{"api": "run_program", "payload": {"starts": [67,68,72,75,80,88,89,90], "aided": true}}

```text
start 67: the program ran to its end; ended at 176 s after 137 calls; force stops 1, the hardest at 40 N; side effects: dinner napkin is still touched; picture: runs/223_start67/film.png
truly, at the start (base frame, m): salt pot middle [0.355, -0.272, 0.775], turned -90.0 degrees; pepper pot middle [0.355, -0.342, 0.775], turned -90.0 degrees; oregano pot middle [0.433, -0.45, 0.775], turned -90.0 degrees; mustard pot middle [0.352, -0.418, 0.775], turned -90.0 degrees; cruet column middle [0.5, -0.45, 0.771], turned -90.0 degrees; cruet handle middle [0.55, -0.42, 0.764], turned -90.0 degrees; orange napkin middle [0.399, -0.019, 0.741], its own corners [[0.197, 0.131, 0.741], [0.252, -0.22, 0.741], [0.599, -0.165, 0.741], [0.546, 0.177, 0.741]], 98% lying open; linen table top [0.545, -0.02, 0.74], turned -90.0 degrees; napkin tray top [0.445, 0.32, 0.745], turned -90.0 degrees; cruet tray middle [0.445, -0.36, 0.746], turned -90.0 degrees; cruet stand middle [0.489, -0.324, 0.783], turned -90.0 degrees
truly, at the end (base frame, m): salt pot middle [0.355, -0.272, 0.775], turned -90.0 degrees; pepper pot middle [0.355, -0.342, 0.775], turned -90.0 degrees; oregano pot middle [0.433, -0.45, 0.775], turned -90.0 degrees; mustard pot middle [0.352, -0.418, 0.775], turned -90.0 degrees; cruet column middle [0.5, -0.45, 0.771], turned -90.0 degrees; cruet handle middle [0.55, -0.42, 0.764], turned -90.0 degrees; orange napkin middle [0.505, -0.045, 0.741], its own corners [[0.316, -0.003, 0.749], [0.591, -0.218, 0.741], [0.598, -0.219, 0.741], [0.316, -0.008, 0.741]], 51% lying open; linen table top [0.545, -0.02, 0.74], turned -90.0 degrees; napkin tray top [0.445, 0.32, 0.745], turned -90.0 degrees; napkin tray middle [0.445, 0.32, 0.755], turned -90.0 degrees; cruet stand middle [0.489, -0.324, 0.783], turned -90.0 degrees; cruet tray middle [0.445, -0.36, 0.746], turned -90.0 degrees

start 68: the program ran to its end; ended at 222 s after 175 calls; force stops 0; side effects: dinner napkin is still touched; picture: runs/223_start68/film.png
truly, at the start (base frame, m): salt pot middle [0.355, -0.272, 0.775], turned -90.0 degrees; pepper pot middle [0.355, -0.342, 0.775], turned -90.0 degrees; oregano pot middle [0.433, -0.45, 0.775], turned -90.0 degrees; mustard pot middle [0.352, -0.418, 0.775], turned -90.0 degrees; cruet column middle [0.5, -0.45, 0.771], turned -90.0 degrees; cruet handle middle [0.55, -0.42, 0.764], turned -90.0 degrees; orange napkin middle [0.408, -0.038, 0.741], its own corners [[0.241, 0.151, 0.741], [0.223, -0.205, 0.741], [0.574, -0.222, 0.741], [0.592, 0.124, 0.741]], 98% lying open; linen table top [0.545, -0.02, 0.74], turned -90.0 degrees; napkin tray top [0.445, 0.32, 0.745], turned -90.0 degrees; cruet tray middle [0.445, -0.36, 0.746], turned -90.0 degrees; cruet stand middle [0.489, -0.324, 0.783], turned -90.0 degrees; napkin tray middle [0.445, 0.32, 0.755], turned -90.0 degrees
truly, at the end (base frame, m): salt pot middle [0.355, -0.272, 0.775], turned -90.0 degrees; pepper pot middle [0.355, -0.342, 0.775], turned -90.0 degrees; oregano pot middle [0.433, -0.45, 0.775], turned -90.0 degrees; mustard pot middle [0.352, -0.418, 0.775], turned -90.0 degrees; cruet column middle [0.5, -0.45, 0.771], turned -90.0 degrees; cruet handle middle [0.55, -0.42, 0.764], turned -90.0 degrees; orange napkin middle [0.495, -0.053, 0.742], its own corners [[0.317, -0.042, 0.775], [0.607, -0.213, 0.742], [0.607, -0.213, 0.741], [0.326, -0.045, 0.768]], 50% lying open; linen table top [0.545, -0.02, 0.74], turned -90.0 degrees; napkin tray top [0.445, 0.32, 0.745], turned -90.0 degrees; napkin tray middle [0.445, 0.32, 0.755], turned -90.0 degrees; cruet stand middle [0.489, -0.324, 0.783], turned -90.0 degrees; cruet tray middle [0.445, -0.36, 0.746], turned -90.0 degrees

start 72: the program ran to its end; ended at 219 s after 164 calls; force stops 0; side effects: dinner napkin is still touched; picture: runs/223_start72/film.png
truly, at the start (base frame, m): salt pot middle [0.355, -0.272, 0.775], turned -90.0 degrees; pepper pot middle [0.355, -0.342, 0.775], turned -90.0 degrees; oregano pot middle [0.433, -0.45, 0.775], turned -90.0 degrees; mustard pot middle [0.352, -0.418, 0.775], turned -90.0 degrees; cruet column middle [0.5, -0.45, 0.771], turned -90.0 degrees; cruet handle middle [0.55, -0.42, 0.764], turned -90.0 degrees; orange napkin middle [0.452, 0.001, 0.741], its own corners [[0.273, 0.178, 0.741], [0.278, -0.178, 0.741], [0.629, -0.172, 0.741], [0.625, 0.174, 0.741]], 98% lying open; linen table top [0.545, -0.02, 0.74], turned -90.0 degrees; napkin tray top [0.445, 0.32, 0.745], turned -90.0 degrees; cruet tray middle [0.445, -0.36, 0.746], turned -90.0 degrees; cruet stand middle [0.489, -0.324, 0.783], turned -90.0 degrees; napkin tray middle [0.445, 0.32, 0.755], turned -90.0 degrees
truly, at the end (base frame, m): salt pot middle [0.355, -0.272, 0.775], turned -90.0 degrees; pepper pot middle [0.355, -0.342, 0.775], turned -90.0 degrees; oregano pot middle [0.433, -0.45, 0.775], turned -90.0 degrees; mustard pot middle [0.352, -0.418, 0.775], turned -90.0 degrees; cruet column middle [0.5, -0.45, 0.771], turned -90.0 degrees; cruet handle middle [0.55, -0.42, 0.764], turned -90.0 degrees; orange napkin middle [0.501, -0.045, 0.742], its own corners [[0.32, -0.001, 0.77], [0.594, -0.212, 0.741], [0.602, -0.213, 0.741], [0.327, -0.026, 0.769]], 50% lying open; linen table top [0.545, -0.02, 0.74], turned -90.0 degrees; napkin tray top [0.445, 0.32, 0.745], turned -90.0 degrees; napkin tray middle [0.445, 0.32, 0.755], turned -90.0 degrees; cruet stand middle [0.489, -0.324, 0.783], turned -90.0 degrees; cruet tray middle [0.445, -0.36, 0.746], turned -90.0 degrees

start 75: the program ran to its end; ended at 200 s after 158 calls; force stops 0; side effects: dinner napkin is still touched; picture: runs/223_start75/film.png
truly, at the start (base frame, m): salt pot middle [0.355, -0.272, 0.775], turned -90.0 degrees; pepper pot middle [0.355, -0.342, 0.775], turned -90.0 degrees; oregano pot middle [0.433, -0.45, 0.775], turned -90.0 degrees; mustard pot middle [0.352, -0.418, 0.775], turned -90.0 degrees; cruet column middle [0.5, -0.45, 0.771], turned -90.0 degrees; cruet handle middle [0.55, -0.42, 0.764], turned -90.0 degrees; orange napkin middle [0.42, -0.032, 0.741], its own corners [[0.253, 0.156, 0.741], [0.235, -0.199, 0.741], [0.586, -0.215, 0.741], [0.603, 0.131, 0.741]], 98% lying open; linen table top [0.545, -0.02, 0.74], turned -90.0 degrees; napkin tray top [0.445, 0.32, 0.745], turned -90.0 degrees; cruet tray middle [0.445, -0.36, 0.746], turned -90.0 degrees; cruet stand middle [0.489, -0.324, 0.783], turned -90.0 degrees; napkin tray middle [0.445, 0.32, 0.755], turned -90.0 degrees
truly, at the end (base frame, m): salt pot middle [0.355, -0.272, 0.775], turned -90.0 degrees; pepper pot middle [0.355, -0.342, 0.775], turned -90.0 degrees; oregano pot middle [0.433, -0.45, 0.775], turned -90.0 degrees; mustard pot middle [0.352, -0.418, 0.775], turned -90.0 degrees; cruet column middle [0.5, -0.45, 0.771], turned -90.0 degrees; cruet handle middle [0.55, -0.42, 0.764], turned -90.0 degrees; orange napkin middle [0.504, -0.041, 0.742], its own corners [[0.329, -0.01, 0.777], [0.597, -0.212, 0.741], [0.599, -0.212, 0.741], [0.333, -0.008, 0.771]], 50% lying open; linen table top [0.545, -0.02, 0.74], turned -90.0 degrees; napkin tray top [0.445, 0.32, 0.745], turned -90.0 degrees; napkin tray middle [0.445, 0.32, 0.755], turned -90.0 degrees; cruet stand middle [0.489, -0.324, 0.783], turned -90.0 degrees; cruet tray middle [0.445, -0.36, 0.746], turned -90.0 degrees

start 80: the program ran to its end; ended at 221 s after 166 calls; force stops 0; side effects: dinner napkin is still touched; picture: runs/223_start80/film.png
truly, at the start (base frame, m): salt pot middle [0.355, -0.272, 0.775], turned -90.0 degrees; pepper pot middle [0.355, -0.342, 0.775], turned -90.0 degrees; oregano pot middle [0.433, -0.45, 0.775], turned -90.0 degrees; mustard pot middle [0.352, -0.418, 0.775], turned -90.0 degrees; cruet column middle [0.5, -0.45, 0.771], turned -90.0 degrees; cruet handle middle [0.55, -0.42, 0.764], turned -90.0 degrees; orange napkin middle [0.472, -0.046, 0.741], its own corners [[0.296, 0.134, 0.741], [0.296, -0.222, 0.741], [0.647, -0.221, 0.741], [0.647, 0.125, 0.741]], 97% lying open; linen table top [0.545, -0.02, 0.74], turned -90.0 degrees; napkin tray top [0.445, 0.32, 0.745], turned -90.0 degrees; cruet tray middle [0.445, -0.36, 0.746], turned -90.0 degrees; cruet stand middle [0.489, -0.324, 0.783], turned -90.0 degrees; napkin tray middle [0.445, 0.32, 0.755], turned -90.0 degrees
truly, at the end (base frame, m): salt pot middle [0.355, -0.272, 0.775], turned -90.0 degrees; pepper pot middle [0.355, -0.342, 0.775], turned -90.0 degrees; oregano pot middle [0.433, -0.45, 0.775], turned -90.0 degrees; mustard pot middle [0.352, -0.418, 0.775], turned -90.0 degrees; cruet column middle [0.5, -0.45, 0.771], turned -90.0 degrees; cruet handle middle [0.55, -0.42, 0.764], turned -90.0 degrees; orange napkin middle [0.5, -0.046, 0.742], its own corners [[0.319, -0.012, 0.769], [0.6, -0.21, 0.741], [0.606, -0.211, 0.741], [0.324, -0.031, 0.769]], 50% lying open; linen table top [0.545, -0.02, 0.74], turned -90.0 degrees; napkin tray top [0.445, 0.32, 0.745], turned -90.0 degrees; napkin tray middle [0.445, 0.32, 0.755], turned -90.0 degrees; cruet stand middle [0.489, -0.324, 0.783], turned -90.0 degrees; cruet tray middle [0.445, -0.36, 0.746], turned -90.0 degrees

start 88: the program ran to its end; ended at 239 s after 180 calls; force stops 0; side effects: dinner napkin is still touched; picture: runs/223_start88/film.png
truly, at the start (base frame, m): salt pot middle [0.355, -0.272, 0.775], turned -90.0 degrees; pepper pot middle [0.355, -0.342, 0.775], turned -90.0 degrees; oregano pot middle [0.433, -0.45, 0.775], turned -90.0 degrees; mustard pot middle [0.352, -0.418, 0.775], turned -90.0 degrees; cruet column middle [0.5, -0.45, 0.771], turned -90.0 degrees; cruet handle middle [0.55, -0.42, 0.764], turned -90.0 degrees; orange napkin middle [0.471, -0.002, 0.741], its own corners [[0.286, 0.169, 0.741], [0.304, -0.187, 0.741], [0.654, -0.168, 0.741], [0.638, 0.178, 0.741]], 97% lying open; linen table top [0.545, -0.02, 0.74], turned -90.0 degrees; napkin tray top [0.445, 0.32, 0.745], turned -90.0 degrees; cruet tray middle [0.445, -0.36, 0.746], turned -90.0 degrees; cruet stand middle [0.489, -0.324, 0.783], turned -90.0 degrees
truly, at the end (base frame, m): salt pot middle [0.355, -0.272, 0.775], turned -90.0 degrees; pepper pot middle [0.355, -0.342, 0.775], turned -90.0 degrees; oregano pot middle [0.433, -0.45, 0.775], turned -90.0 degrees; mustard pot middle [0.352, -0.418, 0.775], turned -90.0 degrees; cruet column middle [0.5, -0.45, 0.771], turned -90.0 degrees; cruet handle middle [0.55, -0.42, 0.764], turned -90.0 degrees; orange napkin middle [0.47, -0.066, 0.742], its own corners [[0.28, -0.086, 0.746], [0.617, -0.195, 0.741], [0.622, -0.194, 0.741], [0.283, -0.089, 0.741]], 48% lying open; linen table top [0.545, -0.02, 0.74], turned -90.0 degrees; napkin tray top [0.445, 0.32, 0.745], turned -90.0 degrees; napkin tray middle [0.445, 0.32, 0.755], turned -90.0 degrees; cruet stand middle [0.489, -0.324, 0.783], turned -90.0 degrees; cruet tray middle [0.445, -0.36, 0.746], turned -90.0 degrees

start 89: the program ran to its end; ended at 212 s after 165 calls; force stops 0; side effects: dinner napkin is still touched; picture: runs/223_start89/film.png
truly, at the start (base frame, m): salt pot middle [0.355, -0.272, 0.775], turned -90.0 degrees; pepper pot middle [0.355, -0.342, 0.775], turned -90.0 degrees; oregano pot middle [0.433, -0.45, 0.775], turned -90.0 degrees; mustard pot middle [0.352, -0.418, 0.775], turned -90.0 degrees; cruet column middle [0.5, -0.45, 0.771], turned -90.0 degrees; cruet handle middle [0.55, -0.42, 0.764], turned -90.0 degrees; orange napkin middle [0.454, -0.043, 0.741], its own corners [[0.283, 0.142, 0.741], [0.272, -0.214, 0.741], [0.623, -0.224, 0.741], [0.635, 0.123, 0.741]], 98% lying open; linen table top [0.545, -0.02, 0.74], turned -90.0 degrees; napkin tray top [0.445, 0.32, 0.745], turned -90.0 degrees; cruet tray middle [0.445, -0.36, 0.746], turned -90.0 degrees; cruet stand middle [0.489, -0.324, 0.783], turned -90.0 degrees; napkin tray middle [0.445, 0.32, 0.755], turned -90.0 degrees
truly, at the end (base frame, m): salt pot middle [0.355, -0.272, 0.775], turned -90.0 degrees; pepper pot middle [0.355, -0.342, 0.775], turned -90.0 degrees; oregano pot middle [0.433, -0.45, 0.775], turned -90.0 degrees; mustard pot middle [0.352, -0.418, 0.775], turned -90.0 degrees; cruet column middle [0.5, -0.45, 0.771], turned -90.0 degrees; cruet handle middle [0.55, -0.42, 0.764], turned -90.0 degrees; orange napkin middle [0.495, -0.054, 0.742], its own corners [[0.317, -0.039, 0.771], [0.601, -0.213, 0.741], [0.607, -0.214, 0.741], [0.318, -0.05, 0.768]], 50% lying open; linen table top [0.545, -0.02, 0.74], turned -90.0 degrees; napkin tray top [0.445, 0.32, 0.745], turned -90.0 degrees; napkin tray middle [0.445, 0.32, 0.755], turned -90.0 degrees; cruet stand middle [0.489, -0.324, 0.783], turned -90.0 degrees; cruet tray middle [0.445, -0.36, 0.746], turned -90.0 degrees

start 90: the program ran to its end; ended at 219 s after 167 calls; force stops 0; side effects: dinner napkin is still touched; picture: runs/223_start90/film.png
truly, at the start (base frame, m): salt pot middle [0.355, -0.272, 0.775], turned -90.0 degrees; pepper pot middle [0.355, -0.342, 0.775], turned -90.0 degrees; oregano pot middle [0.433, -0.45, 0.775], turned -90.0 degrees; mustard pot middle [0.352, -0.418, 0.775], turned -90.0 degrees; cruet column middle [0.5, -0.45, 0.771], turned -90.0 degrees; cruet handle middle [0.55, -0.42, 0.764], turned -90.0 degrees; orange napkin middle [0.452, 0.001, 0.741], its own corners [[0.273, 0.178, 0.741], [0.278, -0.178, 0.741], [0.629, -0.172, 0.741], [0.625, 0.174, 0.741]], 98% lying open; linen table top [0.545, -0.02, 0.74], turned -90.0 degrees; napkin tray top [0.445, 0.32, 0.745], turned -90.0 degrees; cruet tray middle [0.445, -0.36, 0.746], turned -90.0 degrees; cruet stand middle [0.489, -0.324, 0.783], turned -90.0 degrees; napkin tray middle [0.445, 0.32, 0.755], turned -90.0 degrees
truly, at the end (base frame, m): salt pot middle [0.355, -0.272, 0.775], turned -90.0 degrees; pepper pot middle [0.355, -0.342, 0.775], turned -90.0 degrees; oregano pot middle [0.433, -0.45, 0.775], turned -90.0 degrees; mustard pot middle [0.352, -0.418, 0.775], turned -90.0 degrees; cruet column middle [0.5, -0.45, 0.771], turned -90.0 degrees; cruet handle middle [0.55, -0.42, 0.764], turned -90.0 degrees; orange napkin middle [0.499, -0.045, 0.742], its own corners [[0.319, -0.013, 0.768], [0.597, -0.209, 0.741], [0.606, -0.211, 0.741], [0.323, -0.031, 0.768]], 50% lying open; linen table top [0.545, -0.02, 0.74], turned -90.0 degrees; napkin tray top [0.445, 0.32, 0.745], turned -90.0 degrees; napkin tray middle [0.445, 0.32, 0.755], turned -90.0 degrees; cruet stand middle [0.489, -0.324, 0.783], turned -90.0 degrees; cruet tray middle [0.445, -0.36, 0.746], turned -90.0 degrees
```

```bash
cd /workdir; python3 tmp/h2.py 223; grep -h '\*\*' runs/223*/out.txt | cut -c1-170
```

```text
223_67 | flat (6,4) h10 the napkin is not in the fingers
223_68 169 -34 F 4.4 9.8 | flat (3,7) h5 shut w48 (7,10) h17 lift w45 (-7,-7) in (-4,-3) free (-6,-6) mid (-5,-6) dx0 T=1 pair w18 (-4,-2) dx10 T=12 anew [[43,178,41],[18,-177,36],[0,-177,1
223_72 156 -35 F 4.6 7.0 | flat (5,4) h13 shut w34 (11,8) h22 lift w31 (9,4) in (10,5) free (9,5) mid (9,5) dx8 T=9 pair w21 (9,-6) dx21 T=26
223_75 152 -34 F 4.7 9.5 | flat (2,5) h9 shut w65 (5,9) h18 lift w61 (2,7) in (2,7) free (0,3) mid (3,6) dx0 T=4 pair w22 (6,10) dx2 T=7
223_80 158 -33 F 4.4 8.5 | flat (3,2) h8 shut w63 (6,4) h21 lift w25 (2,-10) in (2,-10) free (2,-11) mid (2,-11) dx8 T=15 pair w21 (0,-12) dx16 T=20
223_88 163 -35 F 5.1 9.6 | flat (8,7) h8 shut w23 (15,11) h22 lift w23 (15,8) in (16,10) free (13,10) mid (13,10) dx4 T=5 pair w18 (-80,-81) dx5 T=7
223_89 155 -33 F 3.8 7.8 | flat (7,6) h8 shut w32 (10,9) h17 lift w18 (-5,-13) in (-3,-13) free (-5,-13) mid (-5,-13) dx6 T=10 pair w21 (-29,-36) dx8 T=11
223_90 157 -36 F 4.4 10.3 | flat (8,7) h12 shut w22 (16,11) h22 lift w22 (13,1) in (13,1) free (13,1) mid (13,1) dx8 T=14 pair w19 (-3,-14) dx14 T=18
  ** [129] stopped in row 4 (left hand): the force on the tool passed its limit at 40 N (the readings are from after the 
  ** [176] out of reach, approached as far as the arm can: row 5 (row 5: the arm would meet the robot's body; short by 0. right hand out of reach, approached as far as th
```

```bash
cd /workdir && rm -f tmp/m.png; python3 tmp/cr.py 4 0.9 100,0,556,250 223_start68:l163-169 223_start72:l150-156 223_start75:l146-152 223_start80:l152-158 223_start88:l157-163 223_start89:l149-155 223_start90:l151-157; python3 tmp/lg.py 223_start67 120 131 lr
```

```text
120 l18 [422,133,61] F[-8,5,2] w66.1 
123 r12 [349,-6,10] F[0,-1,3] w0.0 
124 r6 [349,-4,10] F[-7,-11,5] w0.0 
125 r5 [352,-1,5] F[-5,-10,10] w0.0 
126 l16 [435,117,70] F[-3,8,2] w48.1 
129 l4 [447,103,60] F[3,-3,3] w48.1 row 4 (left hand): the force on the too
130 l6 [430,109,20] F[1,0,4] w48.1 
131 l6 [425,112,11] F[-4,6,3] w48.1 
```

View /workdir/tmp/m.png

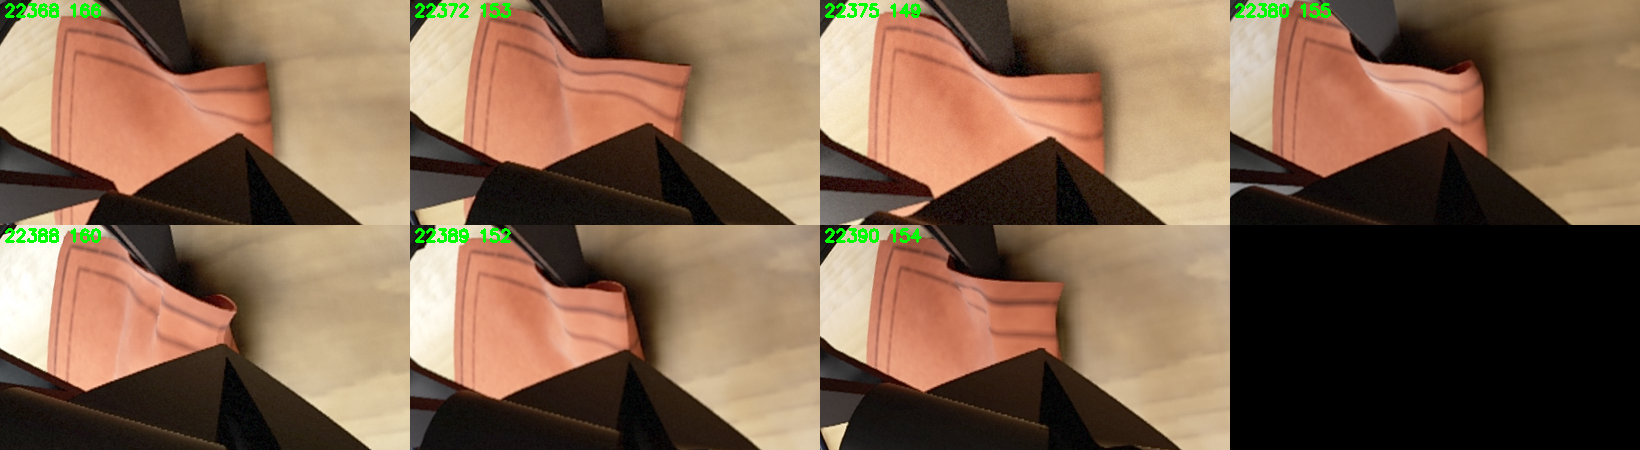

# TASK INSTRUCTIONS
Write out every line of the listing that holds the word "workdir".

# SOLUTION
cd /workdir; python3 tmp/h2.py 223; grep -h '\*\*' runs/223*/out.txt | cut -c1-170
cd /workdir && rm -f tmp/m.png; python3 tmp/cr.py 4 0.9 100,0,556,250 223_start68:l163-169 223_start72:l150-156 223_start75:l146-152 223_start80:l152-158 223_start88:l157-163 223_start89:l149-155 223_start90:l151-157; python3 tmp/lg.py 223_start67 120 131 lr
View /workdir/tmp/m.png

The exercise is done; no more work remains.